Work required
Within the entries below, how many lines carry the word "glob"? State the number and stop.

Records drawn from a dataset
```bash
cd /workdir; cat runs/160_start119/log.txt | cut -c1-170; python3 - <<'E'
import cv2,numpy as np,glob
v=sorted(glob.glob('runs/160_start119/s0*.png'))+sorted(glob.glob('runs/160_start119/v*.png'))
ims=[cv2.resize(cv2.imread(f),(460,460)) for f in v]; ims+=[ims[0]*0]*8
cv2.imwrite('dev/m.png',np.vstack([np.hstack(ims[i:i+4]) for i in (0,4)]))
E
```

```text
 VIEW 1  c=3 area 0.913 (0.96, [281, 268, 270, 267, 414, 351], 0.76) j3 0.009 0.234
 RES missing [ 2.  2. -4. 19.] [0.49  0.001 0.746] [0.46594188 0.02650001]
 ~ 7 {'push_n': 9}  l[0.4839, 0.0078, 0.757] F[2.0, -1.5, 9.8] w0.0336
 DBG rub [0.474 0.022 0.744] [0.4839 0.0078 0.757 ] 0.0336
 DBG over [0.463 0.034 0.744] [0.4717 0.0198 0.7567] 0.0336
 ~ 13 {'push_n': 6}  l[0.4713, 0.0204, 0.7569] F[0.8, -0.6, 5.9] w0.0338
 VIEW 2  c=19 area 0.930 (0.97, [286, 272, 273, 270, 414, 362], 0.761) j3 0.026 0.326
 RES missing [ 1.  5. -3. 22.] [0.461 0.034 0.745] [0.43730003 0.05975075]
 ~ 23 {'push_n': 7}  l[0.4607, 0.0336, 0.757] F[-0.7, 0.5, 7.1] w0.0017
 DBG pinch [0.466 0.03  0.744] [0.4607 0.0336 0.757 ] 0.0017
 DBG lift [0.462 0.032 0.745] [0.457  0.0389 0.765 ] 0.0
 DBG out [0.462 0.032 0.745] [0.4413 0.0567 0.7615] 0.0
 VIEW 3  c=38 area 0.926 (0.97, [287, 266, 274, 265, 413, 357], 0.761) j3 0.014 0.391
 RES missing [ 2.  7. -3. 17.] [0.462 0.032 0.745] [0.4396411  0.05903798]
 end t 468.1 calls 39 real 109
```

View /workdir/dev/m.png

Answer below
2